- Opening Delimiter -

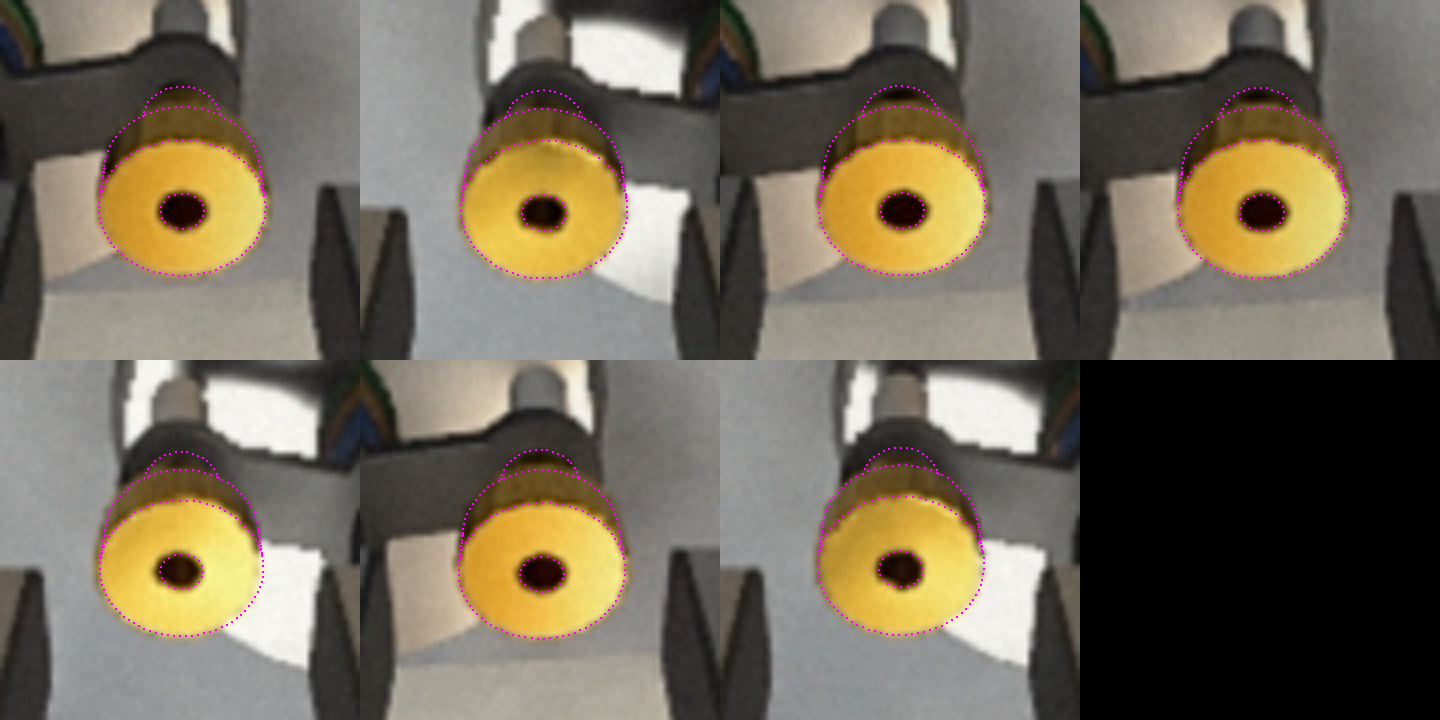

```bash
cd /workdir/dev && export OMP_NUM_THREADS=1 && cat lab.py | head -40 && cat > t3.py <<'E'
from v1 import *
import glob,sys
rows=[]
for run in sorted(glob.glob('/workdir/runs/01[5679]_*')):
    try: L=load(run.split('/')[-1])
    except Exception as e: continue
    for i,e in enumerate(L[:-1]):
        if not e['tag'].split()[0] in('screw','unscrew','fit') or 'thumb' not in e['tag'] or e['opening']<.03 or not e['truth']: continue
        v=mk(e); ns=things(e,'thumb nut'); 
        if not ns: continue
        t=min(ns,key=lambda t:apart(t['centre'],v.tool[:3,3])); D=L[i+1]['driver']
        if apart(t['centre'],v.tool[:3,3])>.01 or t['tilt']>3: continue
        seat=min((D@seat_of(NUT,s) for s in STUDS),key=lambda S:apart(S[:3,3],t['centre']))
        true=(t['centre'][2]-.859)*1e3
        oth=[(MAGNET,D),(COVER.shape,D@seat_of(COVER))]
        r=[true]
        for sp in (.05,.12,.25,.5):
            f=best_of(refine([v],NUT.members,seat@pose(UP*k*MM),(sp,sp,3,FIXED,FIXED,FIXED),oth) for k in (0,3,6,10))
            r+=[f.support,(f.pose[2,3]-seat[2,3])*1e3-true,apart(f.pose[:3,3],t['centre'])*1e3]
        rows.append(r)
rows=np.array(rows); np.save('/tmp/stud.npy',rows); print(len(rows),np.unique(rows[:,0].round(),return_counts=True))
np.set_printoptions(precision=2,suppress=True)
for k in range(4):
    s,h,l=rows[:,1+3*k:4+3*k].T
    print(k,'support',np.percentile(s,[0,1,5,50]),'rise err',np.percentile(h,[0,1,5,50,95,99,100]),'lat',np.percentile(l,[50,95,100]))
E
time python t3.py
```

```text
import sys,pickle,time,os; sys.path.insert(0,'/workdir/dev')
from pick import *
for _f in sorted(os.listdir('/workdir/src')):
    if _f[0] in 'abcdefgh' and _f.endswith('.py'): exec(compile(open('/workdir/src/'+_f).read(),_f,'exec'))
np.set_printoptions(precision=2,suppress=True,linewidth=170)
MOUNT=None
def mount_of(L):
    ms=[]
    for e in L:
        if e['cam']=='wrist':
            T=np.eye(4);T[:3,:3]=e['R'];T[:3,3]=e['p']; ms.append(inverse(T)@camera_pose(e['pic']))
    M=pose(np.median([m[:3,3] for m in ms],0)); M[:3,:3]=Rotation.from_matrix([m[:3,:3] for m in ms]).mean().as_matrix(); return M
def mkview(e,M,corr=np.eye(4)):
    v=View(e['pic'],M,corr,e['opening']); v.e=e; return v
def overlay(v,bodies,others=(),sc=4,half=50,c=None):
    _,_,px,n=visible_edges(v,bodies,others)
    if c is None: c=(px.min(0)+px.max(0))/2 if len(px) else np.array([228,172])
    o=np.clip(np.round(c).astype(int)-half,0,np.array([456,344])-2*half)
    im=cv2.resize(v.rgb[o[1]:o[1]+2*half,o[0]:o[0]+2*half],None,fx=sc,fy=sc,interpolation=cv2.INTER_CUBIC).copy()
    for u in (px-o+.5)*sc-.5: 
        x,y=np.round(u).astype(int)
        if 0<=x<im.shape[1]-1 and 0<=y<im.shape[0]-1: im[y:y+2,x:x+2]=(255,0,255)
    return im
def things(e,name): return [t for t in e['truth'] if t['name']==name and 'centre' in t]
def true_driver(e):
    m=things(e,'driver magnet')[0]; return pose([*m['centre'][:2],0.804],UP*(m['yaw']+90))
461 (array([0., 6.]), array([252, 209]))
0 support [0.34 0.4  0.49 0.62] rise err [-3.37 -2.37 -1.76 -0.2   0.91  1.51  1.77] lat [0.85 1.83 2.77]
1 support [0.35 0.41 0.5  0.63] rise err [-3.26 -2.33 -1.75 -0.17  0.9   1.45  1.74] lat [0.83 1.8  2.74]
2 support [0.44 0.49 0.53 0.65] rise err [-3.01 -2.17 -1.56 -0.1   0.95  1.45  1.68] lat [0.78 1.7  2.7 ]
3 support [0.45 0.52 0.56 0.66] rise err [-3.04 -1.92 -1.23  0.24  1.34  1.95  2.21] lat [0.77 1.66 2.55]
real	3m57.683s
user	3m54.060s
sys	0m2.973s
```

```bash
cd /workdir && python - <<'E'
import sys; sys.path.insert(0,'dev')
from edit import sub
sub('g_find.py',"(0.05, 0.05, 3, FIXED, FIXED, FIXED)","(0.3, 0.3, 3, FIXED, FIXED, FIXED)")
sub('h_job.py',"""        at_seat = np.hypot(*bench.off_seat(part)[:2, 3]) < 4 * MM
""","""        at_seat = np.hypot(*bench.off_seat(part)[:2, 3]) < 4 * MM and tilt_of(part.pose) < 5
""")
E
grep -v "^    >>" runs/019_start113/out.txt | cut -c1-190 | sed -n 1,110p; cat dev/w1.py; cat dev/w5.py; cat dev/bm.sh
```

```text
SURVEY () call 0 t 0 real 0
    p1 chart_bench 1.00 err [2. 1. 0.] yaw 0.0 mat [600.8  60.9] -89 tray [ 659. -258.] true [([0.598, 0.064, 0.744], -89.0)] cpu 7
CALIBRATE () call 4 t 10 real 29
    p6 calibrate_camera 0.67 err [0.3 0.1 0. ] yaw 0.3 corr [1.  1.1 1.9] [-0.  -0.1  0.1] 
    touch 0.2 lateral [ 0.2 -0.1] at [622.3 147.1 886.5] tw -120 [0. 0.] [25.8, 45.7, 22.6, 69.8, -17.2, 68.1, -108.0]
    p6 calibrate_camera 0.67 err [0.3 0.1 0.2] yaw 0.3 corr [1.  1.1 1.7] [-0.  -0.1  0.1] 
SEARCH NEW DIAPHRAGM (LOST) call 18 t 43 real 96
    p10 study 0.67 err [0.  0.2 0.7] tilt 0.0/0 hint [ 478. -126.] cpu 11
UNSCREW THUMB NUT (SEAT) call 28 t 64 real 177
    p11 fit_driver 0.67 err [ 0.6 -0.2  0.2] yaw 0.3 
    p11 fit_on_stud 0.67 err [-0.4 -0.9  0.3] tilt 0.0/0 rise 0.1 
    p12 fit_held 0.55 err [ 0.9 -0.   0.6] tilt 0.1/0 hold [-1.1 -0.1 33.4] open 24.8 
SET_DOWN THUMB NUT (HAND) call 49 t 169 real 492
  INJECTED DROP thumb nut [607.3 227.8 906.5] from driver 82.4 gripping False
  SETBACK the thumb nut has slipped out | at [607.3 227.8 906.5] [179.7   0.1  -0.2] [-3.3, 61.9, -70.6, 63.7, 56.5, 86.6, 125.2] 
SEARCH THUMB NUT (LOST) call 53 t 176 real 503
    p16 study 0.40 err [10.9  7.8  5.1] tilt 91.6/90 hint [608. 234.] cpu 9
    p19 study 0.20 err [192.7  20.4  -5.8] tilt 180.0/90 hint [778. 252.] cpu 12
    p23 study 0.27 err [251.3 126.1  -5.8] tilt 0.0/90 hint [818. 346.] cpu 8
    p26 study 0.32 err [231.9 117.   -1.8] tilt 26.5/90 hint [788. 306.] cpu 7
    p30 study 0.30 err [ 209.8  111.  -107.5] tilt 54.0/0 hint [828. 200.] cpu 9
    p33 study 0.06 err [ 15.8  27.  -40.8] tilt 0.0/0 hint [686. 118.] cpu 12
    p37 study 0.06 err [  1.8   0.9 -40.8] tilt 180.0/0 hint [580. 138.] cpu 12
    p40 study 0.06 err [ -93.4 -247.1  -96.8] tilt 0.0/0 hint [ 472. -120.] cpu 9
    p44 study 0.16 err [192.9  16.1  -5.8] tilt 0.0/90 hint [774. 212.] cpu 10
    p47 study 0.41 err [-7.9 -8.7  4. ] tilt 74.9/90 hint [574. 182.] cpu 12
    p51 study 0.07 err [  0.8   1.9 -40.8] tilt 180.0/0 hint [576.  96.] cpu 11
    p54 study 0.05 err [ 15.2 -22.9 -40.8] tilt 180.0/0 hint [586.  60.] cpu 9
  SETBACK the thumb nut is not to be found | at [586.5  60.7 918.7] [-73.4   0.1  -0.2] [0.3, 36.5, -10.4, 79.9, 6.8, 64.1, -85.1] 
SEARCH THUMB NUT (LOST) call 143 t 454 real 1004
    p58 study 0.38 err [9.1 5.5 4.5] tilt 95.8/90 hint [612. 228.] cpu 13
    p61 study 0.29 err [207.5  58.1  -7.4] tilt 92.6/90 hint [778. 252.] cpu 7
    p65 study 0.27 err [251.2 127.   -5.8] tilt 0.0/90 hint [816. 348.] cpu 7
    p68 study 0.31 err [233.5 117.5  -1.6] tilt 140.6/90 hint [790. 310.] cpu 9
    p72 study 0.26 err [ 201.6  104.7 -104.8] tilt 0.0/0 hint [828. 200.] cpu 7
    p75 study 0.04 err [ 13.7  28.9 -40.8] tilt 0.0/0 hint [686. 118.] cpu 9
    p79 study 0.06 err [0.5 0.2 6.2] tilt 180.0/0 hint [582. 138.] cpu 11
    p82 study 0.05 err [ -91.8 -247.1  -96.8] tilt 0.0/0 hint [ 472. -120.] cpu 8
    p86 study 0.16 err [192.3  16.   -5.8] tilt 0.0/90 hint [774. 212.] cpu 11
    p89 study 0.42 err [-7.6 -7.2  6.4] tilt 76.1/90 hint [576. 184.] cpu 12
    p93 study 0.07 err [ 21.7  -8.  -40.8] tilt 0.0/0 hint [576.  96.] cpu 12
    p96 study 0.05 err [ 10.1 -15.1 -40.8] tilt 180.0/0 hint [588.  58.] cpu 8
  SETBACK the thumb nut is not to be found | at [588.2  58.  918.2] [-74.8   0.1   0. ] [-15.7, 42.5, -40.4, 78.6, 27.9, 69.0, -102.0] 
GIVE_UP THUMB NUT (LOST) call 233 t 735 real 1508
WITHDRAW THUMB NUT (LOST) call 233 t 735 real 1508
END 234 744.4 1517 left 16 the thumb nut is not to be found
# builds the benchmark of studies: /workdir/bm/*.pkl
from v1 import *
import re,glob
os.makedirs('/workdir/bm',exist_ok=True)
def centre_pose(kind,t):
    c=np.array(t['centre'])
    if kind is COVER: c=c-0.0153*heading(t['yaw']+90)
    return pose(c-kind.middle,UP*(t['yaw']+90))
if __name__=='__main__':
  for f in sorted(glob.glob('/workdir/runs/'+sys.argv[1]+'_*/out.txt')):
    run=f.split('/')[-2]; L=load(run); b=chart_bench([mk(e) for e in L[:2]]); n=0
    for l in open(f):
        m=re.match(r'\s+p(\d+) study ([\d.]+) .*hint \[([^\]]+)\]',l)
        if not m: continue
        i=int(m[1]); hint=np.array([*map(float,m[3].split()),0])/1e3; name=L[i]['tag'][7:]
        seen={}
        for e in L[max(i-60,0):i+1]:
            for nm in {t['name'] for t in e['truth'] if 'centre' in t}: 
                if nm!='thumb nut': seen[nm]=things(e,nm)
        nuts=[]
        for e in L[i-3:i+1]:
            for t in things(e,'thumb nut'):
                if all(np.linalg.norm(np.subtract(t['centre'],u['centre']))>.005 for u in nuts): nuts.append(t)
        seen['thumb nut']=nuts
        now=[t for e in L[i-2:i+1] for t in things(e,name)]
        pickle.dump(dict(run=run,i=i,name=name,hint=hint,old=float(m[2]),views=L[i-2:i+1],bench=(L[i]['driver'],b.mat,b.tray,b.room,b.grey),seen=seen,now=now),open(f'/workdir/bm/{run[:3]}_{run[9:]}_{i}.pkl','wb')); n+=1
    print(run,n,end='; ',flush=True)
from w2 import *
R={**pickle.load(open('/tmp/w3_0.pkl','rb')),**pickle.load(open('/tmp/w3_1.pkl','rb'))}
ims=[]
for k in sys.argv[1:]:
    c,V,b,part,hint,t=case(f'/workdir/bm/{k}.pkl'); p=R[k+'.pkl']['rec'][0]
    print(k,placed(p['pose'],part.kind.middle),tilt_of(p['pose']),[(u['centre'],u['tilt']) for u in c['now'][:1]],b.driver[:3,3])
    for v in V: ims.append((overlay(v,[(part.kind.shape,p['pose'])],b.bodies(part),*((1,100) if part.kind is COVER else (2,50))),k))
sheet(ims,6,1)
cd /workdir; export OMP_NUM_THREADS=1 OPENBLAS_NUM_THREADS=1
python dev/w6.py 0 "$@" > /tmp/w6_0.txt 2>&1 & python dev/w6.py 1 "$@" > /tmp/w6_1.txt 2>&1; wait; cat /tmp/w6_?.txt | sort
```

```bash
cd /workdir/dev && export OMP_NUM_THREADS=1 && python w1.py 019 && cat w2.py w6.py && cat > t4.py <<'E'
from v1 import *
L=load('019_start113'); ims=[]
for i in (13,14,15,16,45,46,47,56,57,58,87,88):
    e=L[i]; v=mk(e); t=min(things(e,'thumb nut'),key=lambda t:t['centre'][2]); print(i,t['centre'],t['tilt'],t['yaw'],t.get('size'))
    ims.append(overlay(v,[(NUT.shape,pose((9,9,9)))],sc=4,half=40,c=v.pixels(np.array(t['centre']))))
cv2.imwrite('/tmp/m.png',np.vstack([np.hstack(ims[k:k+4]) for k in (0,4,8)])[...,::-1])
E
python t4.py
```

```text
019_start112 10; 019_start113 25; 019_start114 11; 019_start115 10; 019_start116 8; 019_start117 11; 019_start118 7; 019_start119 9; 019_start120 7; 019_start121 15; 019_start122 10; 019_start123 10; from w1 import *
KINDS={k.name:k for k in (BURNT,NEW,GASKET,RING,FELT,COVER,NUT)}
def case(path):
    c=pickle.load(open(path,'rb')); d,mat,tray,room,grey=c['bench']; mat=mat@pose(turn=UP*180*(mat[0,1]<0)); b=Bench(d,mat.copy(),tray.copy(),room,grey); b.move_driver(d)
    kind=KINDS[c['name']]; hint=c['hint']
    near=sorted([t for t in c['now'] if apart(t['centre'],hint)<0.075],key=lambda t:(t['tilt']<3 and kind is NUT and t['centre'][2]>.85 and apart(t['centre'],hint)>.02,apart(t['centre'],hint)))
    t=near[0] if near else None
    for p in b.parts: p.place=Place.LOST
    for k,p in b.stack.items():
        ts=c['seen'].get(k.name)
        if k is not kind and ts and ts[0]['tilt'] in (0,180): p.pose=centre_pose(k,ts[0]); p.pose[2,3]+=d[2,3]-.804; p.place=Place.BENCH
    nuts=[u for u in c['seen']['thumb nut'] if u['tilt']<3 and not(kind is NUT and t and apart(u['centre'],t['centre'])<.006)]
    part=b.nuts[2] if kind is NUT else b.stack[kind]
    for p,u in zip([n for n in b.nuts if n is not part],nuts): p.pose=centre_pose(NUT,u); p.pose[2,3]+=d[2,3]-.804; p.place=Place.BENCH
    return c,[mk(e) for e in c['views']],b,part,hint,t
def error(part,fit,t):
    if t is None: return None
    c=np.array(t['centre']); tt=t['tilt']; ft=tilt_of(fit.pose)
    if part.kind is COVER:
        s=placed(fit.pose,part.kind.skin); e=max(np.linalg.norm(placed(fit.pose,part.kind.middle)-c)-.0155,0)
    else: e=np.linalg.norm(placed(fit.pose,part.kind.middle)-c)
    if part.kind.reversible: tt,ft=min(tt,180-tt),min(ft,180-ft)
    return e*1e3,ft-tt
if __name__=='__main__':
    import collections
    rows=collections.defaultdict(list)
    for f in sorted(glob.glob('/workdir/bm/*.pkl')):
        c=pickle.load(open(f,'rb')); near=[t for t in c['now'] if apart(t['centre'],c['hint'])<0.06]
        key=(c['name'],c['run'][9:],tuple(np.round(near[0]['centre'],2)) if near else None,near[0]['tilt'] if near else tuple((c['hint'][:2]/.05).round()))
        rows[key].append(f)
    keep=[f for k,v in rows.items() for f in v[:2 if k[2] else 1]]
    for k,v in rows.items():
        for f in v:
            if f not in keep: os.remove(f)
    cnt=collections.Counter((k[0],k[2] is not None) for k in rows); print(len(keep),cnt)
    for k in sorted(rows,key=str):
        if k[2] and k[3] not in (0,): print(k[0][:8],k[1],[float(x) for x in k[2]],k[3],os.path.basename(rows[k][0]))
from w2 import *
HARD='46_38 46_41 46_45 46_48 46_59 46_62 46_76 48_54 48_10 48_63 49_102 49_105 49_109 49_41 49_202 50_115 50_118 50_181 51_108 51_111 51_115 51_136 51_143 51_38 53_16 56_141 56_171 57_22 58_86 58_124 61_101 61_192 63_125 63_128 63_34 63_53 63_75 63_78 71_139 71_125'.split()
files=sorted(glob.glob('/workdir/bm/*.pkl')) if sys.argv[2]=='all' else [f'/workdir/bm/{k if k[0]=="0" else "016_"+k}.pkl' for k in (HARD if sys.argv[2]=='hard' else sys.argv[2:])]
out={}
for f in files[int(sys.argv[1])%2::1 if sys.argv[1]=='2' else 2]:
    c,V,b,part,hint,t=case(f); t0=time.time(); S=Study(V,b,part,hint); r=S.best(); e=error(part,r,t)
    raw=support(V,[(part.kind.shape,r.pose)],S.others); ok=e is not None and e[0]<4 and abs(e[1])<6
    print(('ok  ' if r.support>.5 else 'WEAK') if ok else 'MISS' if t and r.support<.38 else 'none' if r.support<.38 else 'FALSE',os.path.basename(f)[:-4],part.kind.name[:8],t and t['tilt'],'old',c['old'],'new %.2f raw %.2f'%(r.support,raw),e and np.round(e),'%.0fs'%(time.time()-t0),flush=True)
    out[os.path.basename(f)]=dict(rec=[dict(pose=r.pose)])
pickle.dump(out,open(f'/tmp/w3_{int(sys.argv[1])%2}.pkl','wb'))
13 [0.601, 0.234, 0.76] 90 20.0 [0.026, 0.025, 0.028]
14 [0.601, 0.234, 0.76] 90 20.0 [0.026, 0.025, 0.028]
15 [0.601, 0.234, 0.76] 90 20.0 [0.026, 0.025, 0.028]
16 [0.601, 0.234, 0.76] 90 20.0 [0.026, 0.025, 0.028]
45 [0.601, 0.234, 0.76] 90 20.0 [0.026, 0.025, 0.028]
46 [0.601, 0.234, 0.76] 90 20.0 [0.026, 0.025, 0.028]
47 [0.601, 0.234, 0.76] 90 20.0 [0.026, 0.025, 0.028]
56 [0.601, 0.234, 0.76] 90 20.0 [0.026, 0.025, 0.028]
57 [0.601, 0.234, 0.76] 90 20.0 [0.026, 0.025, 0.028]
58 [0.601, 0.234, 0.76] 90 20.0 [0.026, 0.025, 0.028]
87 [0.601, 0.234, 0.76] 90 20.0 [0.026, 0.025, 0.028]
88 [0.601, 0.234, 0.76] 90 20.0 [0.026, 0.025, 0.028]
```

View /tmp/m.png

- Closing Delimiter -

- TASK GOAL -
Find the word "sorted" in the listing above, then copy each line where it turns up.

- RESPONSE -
for run in sorted(glob.glob('/workdir/runs/01[5679]_*')):
for _f in sorted(os.listdir('/workdir/src')):
  for f in sorted(glob.glob('/workdir/runs/'+sys.argv[1]+'_*/out.txt')):
    near=sorted([t for t in c['now'] if apart(t['centre'],hint)<0.075],key=lambda t:(t['tilt']<3 and kind is NUT and t['centre'][2]>.85 and apart(t['centre'],hint)>.02,apart(t['centre'],hint)))
    for f in sorted(glob.glob('/workdir/bm/*.pkl')):
    for k in sorted(rows,key=str):
files=sorted(glob.glob('/workdir/bm/*.pkl')) if sys.argv[2]=='all' else [f'/workdir/bm/{k if k[0]=="0" else "016_"+k}.pkl' for k in (HARD if sys.argv[2]=='hard' else sys.argv[2:])]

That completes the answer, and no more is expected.